According to a third aspect, there is provided a computer program, comprising computer readable code means which, when run from a memory in a processor on a base station, causes the base station server to perform the method described above in the first aspect.

According to a fourth aspect, there is provided a computer program product comprising a computer readable medium and a computer program as described above in the third aspect, wherein the computer program is stored on the computer readable medium.

According to a fifth aspect, there is provided the method as described above in the first aspect, when operated on a vessel or vehicle.

According to a sixth aspect, there is provided the node as described above in the second aspect, when applied to a vessel or vehicle.

BRIEF DESCRIPTION OF DRAWINGS

FIG. 1 is a signalling diagram showing the first steps of a Random Access Procedure;

FIG. 2 illustrates schematically in a block diagram a way of determining a Backoff Indicator/Waiting Time/Extended Waiting Time/Random Access Parameters using one or more factors;

FIG. 3 is a flow diagram illustrating steps of an exemplary embodiment;

FIG. 4 illustrates schematically in a block diagram a base station according to an exemplary embodiment;

FIG. 5 illustrates schematically in a block diagram an exemplary communications network; and

FIG. 6 illustrates schematically in a block diagram an exemplary vehicle or vessel.

DETAILED DESCRIPTION

It has been realised that incorrect setting of the Backoff Indicator, ACB waiting parameters, or other time delay indicator values for radio access can lead to problems in the network.

It has been realised that by dynamically adjusting the Backoff Indicator values and adapting them to prevailing network conditions allows for much better control of the load on the random access channel and the load in the base station. Note that the Backoff Indicator value is sent in a subheader from the eNodeB 2 to the UE 1, and the UE 1 uses the Backoff Indicator value as a backoff parameter.

The description below refers to setting a value for a Backoff Indicator by way of example. However, it will be appreciated that other durations for setting a delay period during which a mobile terminal cannot attempt Random Access can be determined in a similar way.

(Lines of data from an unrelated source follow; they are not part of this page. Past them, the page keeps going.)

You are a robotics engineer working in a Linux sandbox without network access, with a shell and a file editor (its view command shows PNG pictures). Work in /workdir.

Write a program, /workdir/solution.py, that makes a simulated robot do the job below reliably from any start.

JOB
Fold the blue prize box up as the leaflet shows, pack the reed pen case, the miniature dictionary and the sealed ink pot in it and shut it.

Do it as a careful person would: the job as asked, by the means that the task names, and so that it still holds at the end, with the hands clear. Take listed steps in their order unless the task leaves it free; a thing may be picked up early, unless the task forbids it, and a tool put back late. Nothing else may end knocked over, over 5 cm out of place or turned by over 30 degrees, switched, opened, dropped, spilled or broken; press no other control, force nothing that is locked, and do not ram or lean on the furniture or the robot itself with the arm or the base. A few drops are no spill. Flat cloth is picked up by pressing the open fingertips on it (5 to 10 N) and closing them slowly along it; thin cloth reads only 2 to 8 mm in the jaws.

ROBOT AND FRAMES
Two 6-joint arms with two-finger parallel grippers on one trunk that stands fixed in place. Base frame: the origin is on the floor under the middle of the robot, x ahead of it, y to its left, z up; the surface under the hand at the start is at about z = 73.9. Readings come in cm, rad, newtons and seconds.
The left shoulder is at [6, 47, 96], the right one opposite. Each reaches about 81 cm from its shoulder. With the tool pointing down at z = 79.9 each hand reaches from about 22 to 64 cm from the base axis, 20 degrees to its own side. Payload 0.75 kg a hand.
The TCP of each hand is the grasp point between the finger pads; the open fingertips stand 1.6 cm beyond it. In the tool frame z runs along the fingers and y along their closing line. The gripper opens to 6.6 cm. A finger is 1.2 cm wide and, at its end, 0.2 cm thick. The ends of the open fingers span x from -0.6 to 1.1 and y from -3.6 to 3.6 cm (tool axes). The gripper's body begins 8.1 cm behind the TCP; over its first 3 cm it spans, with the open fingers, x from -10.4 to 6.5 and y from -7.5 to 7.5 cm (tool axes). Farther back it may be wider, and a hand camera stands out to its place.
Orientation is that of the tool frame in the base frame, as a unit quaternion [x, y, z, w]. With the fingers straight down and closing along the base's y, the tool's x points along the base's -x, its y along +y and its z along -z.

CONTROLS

For example, where a Backoff Indicator is referred to below, it will be appreciated that similar techniques may apply to obtaining an ACB barring time for an ACB procedure or (extended) waiting time in a MSG4 carrying an RRC Reject in response to an RRC message received in MSG3. A waiting time is set during a connection request procedure when a negative response is sent to the request. Note that a waiting time is set on another Layer (Layer 3) to a Backoff Indicator (Layer 2). Again, this (extended) waiting time can be set according to monitored network conditions. The techniques described below apply to any time delay indicator value indicating a time during which a mobile terminal cannot attempt Random Access.

Certain factors can be used combined or separately as input to obtain a suitable time delay indicator value. The same set of factors can also be used to adjust, for example, access class barring which provides a more coarse and long-term effect for RA load control. Potential limiting factors can be categorized as, but are not limited to:

• • RA MSG2. This is the first response from the eNB 2 to the UE 1. The eNB 2 may have limited processing capacity in order to create the MSG2 response.
  • RA MSG3. In this case, the eNB 2 has limited processing capacity in order to detect and handle the MSG 3 message. This is similar tot he example above, in that the eNB 2 has limited processing capabilities that might be exceeding at times of high load.
  • Scheduling requests on a Physical Random Access Channel (PRACH). If the scheduling request resource is over-allocated, each UE 1 may not be properly served.
  • PRACH Load/Interference. Interference is where many UEs use the same preambles. If the eNB 2 is overloaded, then it is less accurate in identifying RA attempts.
  • Preambles used.
  • Preambles not used: these can be used as an indication of how much RA load the networking is handling. Since there are 64 preambles, preambles used and preambles not used can be considered to be the same criteria.
  • RA success rate. If there are many unsuccessful Random Access attempts, this suggests that the network may be overloaded.
  • Admission Control. If system resources managed by admission control are congested, it is reasonable to lower RA frequency since the prospect of a successful RA procedure is low in any case.
  • Signalling Radio Bearer (SRB) load. Random Access generates signalling. A high SRB load can starve out Data Radio Bearers (DRBs), and so this may be an indication that there are many unsuccessful RA attempts.
  • Main Processor Load (limited eNB 2 processing capacity for handling Radio resource Control (RRC), S1AP/X2AP procedures)
  • UE 1 pre-emption frequency. This is related to admission control. If UEs are being removed from the network, then there is little point in admitting new UEs. If a frequency of UE 1 pre-emption increases, an increased number of RA attempts are expected, or more generally when the frequency of eNB-initiated UE releases increases.
  • Rate of preamble false detections. This may be estimated, for example, by a rate of MSG3 failures, when a detection is made that there is no signal energy where a MSG3 is expected. Many ‘false alarms’ for expected MSG3 indicates how many MSG3 messages have failed.
  • Number of preambles sent by one or more UEs (as reported by the UE 1 information response). If, for example, one UE is sending more preambles than other UEs, then it is taking a disproportionate share of resources. It is reasonable in this case to set a high time delay indicator for that UE in order to reduce the number of preambles that it sends.
  • Number of detected contentions (as reported by the UE 1 information response). In this case, at least two UEs are using the same preamble. This suggests a heavy load on the network.
  • Estimated number of back-logged UEs (for example by counting the number of estimated collisions of MSG3 (where received energy is high but many re-transmissions are required) and/or rate of RRC Connection Reject due to processing capacity and/or rate of RRC reestablishment rejects). This occurs in the case where more than one UE successfully uses the same preamble.
  • Estimated rate of capture for MSG3 (estimation of rate when there is a collision of MSG3 but one of them is detected anyway).
  • There is any reason that the request cannot be executed because of e.g. other ongoing procedures with respect to the UE.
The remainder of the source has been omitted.